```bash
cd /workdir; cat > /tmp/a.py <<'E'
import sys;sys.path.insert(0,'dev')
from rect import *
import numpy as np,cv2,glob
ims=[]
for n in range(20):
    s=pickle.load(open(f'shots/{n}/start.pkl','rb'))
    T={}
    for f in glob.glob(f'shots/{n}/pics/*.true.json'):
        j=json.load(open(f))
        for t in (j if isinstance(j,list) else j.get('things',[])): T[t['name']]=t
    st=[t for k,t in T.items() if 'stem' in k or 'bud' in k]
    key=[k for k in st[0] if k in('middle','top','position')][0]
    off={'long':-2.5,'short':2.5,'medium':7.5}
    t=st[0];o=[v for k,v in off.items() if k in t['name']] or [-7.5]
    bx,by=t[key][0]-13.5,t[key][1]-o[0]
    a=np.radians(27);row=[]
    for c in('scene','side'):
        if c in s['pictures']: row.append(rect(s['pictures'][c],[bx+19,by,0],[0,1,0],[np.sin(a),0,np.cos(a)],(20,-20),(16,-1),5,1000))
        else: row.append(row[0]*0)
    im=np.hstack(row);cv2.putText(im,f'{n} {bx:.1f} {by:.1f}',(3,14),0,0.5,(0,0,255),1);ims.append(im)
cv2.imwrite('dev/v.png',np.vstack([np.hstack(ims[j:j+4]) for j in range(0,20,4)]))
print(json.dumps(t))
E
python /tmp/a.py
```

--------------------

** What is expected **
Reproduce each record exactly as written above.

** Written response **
```bash
cd /workdir; cat > /tmp/a.py <<'E'
import sys;sys.path.insert(0,'dev')
from rect import *
import numpy as np,cv2,glob
ims=[]
for n in range(20):
    s=pickle.load(open(f'shots/{n}/start.pkl','rb'))
    T={}
    for f in glob.glob(f'shots/{n}/pics/*.true.json'):
        j=json.load(open(f))
        for t in (j if isinstance(j,list) else j.get('things',[])): T[t['name']]=t
    st=[t for k,t in T.items() if 'stem' in k or 'bud' in k]
    key=[k for k in st[0] if k in('middle','top','position')][0]
    off={'long':-2.5,'short':2.5,'medium':7.5}
    t=st[0];o=[v for k,v in off.items() if k in t['name']] or [-7.5]
    bx,by=t[key][0]-13.5,t[key][1]-o[0]
    a=np.radians(27);row=[]
    for c in('scene','side'):
        if c in s['pictures']: row.append(rect(s['pictures'][c],[bx+19,by,0],[0,1,0],[np.sin(a),0,np.cos(a)],(20,-20),(16,-1),5,1000))
        else: row.append(row[0]*0)
    im=np.hstack(row);cv2.putText(im,f'{n} {bx:.1f} {by:.1f}',(3,14),0,0.5,(0,0,255),1);ims.append(im)
cv2.imwrite('dev/v.png',np.vstack([np.hstack(ims[j:j+4]) for j in range(0,20,4)]))
print(json.dumps(t))
E
python /tmp/a.py
```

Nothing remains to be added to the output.